Can I take a dry box underwater?

The smaller dry boxes — extra small, small, and medium — are designed primarily for surface protection and transport rather than as dive-rated pressure vessels. They will resist incidental water exposure and splashing without difficulty, but their depth rating for sustained submersion should be checked against the manufacturer’s specification before carrying them underwater. The Heavy duty dry box has a more robust construction that handles pressure exposure better, but verify the rated depth before use at significant depths.

What items are suitable for storage in a dry box?

Any item that cannot tolerate salt water exposure belongs in a dry box: vehicle keys including electronic key fobs, smartphones, medication, hearing aids, passports and travel documents, cash, and small electronic accessories.

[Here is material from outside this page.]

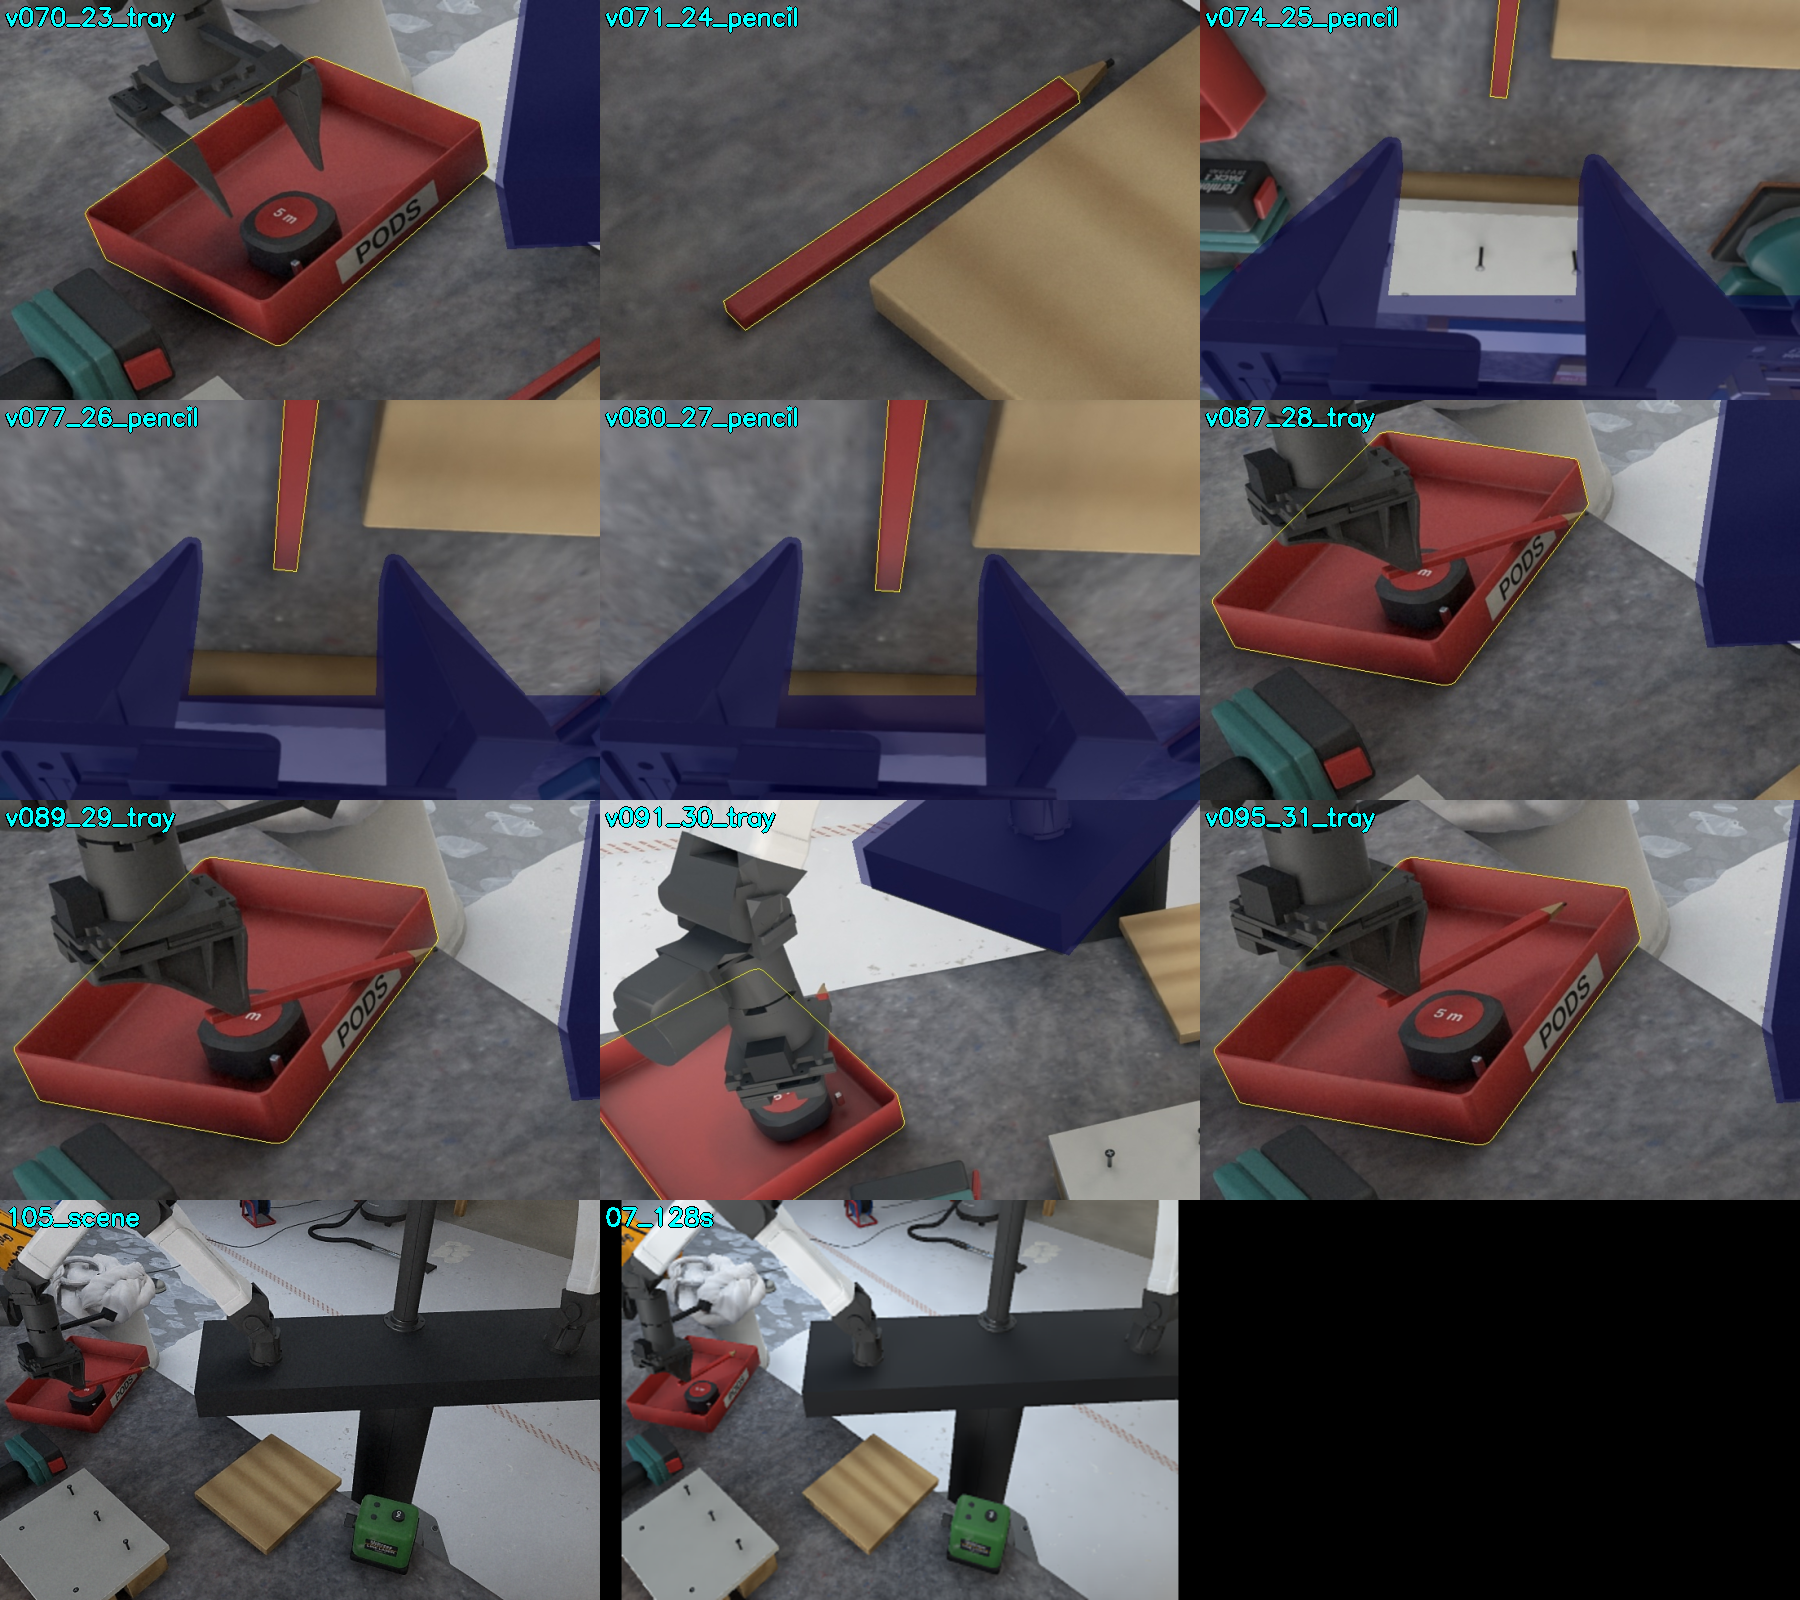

Items that are already waterproof or that are not damaged by water — a spare mask strap, a clip, a pencil — do not need dry box protection and are better stored in an accessible BCD pocket.

How do I test whether my dry box seal is still working?

Place a dry paper towel inside the closed box and submerge it in a bucket of fresh water for several minutes. Remove the box, open it, and check the towel. Any moisture indicates a seal failure. Before performing this test, inspect the O-ring visually for damage and ensure the groove is clean. If the test reveals water ingress despite a clean, visually intact O-ring, the O-ring has likely lost its compression set and should be replaced.

What is the difference between the standard dry boxes and the Heavy duty dry box?

The extra small, small, and medium dry boxes use a standard consumer-grade ABS or polypropylene shell construction with a single-latch closure and a perimeter O-ring. They are adequate for recreational diving conditions — boat use, beach storage, incidental splash protection. The Heavy duty dry box uses a reinforced shell with multiple heavy-duty latches, a thicker O-ring, and a construction standard designed for professional field use, repeated submersion, and mechanical stress. The price difference reflects a substantially different product, not just a larger version of the same box.

Can I replace the O-ring on my dry box myself?

Yes. O-rings in dry boxes are standard cross-section rings in a fixed diameter that matches the lid groove. Take the original O-ring to a diving shop or hardware supplier and match the inner diameter and cross-section thickness precisely — a slightly undersized or oversized O-ring will not seal correctly even if it fits in the groove. Clean the groove thoroughly before fitting the replacement, and apply a thin coat of silicone grease to the new O-ring before seating it. Test the seal with the paper towel method before trusting the box with valuable items.